Furthermore, for the reasons outlined above, the inclusion of Rent-a-car business within the scope of operational leasing leads, following the inclusion of the undertakings in the banking perimeter, to the application of RWA, which creates a distorting effect with competitors not belonging to banking groups.
Indeed, the latter would benefit from lower costs compared to banking companies, which, in order to maintain competitive prices, cannot pass on the higher financial costs they incur to their customers.
In our assessment, only operational leasing activities with extended duration and that generates material prudential risks, should fall within the scope of prudential consolidation. By contrast, Rent-a-car activity does not involve such risks and should therefore remain outside the consolidation perimeter and additionally, it seems to be supported by the criteria set in Par. 25 of the EBA Guideline Consultation.
Consequently, CAPFM believes that it would be appropriate to introduce in the draft EBA Guidelines a definition of Rent-a-car activity, to make clear that this activity does not fall under the definition of the “operational leasing”, and therefore, from the prudential consolidation perimeter. On this point, it should be recalled that in its Final Report on the ex-post evaluation of Directive 2006/1/EC, the European Commission gives an interesting definition of short-term rental that could be a useful source of inspiration: “(lasting from a few days to up to a year) is generally geared towards addressing immediate capacity constraints or need for replacement of vehicles during maintenance/service. The user hires a vehicle from within the range of vehicles offered by the rental company, which is also responsible for the servicing and maintenance of the vehicle.”
Should such an exclusion not be retained, we propose to clarify the final criterion provided for by paragraph 25 to determine whether Rent-a-car activities should be regarded as ancillary services.
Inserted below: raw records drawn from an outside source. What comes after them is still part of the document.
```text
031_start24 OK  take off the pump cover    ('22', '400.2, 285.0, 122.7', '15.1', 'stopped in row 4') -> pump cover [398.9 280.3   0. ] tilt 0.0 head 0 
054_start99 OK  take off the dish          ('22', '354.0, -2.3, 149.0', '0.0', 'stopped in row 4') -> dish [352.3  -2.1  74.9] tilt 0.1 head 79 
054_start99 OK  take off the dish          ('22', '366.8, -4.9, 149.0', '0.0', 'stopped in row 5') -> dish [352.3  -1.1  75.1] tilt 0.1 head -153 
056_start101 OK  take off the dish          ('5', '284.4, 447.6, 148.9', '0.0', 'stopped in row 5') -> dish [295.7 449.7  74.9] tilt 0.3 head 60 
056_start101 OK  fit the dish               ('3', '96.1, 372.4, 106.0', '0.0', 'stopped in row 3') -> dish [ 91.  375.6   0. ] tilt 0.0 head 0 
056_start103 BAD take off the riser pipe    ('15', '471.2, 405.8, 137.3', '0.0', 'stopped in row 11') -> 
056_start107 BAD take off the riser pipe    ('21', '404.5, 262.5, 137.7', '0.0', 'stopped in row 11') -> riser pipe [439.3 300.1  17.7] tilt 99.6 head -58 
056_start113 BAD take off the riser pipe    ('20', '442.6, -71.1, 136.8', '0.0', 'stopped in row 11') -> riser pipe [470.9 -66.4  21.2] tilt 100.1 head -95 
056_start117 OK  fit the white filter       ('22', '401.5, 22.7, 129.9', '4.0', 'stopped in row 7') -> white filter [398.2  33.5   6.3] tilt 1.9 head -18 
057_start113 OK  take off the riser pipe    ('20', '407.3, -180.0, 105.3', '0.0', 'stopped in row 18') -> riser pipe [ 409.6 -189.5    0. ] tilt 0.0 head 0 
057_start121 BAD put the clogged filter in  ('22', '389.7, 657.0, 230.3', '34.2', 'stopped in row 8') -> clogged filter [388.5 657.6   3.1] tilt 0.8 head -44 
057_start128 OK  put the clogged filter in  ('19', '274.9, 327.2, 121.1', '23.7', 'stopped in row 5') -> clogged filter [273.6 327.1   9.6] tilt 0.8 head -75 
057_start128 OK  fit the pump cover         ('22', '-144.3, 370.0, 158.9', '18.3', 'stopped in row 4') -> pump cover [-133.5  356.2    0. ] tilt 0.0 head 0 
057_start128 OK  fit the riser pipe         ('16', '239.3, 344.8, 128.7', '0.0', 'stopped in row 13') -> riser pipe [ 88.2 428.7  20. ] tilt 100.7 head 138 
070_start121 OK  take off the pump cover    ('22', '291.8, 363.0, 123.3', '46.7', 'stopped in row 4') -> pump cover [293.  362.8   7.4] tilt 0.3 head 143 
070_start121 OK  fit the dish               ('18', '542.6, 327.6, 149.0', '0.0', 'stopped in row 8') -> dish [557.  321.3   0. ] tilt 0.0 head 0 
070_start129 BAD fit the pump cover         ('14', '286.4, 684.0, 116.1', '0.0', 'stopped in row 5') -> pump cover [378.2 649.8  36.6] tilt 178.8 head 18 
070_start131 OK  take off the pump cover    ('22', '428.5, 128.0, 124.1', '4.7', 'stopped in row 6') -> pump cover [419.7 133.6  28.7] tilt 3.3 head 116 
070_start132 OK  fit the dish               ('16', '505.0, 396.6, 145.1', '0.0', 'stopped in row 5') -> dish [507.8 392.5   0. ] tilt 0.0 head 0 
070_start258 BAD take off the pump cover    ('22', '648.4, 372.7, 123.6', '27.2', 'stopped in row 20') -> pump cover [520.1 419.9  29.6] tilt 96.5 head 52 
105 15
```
Amongst the criteria provided for by paragraph 25 of the Guidelines, the last one if the most problematic regarding Rent-a-car activities offered within a banking group. Indeed, the fact that the operational leasing activity, as set “significantly relies on funding provided by institutions or financial institutions of the group” is not a sufficiently discriminating criterion to allow leasing activities to be targeted as genuinely relying on banking and, as such, as “ancillary services” under CRR III. This criterion should be restricted to target the sole leasing activities that “exclusively relies on funding provided by institutions or financial institutions of the group”. Consequently, the criterion under paragraph 25.b. should be reviewed accordingly. Another possibility would be to introduce thresholds in order to clearly define what “significantly” means.
Moreover, the other two criteria under paragraph 25 should also be clarified.
With respect to Criterion A, it would be appropriate to establish a threshold for the volume of vehicles rented internally to institutions within the group. For example, for entities such as Drivalia and CA Auto Bank within the CAPFM group, this concerns about a 7th hundred vehicles in total rented to employees of the company. This business is insufficient to characterize this as a real complement to banking products/services.
Finally, with respect to criterion b under paragraph 25: should the financing of the installation of a charging station by means of a loan, granted to a customer who rented an electric vehicle from a leasing entity of the same group, be considered as bringing down the leasing activity as complementing banking activities? It would be useful to clarify this criterion, as well as to expressly exclude the complement of financial non-banking products such as insurance.